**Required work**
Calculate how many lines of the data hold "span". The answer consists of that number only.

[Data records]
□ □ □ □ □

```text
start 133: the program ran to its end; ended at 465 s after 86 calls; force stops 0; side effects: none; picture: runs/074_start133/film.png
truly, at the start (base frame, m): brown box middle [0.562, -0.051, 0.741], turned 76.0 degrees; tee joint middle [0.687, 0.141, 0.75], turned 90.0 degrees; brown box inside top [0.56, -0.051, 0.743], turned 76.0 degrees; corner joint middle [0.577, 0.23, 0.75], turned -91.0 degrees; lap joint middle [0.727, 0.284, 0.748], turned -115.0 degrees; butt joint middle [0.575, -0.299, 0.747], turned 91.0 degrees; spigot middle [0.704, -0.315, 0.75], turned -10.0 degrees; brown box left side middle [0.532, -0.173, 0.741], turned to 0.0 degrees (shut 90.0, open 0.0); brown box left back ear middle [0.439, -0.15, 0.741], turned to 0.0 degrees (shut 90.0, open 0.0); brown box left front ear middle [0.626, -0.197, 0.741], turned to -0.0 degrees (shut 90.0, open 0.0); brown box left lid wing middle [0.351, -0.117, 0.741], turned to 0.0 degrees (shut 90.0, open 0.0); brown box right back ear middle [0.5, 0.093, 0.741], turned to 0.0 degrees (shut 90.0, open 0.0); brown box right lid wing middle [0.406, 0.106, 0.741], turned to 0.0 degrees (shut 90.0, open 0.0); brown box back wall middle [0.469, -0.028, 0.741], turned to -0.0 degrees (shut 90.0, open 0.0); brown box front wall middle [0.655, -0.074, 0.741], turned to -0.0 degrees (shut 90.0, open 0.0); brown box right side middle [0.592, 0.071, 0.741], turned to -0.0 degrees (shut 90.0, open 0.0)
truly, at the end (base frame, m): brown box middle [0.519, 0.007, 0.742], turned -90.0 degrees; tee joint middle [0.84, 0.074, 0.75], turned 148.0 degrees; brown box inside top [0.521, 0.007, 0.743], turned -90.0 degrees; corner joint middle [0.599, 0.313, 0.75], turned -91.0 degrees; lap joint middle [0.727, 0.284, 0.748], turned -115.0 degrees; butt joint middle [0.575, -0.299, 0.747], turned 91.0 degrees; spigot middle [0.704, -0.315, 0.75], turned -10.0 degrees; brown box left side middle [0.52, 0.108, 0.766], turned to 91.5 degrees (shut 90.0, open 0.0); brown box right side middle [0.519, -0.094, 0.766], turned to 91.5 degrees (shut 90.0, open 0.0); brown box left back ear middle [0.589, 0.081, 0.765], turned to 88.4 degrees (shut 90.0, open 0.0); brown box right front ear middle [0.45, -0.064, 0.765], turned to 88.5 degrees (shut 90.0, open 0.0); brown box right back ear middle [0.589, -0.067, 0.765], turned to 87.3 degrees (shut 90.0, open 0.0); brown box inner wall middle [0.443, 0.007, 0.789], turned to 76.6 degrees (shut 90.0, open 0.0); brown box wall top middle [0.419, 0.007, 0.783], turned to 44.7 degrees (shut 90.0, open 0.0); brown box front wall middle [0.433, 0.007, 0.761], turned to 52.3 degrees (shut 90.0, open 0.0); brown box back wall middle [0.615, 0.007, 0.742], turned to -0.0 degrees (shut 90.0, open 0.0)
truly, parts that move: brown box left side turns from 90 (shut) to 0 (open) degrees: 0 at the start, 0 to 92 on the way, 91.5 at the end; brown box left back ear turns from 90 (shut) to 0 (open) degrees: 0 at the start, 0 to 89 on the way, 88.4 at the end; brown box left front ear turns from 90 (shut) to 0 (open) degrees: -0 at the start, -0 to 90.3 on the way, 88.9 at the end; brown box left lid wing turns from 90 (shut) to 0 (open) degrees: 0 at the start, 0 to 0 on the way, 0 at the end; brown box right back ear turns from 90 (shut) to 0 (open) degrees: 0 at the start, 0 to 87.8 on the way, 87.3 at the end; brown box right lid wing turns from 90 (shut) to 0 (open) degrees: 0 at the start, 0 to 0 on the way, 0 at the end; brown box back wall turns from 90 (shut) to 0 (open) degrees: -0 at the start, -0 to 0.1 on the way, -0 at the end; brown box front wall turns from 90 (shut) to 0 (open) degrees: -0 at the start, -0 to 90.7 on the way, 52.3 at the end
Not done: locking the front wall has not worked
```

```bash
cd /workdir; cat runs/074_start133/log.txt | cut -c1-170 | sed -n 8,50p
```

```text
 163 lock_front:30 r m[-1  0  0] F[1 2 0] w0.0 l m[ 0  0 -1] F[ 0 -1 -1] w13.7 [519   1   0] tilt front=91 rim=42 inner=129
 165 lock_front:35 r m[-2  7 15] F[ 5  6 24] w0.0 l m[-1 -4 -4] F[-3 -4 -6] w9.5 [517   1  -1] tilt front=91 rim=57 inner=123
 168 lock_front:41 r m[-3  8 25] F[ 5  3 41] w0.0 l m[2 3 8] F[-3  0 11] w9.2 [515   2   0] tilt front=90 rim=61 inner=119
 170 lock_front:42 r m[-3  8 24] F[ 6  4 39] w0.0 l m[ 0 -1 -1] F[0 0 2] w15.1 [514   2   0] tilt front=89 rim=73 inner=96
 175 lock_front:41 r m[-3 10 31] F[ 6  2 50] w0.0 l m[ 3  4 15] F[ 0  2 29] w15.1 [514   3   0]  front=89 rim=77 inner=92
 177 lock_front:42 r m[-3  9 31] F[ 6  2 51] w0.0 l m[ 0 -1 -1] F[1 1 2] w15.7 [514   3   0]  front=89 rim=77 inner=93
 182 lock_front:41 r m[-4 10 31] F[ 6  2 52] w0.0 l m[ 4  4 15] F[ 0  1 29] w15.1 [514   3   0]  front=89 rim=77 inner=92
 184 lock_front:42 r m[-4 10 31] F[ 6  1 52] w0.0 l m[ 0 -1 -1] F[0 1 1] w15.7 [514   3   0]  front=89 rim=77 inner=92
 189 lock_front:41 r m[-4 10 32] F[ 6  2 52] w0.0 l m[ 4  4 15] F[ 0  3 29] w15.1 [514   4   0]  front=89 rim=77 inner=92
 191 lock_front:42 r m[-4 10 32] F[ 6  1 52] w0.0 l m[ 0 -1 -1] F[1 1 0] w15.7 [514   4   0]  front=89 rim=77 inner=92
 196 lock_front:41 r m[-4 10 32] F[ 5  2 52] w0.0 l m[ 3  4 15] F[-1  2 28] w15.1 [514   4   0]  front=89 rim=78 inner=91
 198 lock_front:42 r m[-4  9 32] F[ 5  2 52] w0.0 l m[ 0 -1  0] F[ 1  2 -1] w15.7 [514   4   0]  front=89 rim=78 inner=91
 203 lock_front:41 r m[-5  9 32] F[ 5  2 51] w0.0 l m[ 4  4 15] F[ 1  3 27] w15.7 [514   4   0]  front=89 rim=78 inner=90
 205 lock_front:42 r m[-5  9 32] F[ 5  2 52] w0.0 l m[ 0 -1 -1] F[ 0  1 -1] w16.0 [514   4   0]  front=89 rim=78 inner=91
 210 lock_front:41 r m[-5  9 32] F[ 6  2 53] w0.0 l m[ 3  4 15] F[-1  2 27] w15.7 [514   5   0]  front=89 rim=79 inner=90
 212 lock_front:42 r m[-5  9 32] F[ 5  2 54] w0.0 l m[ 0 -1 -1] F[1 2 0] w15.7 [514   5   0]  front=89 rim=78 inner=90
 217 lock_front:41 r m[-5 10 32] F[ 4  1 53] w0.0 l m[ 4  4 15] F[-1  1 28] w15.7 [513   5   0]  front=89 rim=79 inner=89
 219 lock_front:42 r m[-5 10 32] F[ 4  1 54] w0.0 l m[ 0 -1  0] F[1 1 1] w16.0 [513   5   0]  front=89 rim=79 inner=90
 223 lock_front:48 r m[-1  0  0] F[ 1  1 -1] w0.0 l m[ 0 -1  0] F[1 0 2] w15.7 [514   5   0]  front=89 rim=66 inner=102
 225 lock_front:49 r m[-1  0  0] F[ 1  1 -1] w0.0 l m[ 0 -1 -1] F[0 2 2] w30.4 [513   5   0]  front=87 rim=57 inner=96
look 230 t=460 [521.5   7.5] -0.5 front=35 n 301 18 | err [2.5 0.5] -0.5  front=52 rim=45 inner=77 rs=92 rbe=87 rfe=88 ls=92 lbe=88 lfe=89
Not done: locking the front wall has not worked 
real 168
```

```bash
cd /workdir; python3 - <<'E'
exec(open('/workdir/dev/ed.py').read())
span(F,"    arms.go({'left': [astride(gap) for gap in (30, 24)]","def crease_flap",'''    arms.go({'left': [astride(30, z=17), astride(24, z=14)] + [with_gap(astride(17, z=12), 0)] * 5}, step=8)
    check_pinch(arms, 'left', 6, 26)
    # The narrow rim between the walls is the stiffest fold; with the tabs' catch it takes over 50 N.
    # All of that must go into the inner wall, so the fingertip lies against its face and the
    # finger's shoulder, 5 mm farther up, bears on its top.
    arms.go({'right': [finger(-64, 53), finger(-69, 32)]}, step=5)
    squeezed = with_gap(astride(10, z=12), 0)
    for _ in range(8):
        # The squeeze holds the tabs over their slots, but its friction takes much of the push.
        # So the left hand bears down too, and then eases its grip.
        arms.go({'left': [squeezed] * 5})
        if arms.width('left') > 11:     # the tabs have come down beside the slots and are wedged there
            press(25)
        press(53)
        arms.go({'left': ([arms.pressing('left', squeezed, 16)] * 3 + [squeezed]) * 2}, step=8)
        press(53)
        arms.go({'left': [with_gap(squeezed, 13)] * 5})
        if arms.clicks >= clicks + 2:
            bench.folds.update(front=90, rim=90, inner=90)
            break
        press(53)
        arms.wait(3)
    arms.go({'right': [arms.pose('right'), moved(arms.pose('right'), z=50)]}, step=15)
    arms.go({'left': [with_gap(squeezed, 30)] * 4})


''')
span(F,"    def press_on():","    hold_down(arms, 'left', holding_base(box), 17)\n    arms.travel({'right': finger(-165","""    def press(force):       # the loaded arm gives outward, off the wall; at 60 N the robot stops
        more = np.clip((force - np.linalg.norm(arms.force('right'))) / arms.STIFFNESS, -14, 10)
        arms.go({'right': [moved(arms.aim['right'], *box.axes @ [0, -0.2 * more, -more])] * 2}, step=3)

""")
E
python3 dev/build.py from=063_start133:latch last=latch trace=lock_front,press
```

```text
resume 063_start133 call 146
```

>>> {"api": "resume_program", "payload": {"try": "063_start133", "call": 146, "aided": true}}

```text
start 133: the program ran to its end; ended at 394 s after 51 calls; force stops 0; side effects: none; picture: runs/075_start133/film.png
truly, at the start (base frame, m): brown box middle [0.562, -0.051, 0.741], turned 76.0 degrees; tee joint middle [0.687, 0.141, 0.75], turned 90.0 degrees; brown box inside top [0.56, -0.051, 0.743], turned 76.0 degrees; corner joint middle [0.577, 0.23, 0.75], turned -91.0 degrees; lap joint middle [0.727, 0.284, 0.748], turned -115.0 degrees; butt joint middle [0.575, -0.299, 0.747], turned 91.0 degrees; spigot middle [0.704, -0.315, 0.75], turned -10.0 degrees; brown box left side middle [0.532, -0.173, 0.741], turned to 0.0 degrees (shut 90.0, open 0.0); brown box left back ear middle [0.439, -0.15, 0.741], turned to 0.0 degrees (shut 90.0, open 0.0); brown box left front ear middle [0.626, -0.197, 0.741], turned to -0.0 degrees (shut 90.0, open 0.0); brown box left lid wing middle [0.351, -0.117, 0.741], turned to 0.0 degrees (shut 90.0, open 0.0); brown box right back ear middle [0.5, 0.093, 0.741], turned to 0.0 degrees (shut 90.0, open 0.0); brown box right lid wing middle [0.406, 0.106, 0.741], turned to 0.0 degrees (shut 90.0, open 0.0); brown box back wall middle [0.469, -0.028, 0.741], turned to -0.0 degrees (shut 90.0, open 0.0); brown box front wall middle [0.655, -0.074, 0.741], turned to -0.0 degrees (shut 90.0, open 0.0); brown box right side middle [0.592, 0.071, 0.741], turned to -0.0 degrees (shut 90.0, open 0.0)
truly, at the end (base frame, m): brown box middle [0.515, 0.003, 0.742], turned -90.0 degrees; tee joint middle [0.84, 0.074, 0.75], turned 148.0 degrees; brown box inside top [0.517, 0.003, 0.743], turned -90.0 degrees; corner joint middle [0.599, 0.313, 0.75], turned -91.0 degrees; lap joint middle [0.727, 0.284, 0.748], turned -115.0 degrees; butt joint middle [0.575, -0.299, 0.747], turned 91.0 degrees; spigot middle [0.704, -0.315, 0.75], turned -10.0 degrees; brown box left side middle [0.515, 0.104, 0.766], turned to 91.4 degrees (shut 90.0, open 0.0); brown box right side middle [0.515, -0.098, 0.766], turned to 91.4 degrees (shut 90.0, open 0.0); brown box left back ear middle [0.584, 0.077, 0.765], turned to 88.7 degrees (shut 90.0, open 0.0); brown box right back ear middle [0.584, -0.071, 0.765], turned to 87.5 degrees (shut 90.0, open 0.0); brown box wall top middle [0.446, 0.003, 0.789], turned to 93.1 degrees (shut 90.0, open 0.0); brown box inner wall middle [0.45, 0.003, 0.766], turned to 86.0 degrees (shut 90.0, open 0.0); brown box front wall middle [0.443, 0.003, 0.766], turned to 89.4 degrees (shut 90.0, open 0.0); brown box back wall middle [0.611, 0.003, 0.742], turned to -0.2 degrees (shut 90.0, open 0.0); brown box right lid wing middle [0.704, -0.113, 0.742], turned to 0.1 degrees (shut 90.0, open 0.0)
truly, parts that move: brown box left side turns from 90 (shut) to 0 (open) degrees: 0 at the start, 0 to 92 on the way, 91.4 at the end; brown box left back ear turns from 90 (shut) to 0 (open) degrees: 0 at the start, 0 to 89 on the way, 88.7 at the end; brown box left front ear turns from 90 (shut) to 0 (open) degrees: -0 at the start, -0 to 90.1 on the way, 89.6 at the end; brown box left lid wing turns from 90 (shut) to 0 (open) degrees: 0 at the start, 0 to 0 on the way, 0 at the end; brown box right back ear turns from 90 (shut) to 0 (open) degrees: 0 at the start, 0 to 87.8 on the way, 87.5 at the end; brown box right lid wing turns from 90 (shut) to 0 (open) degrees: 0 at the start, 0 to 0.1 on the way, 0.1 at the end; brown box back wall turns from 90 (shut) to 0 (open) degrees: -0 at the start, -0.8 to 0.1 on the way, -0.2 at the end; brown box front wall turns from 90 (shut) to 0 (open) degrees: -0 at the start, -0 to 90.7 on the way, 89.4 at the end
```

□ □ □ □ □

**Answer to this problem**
2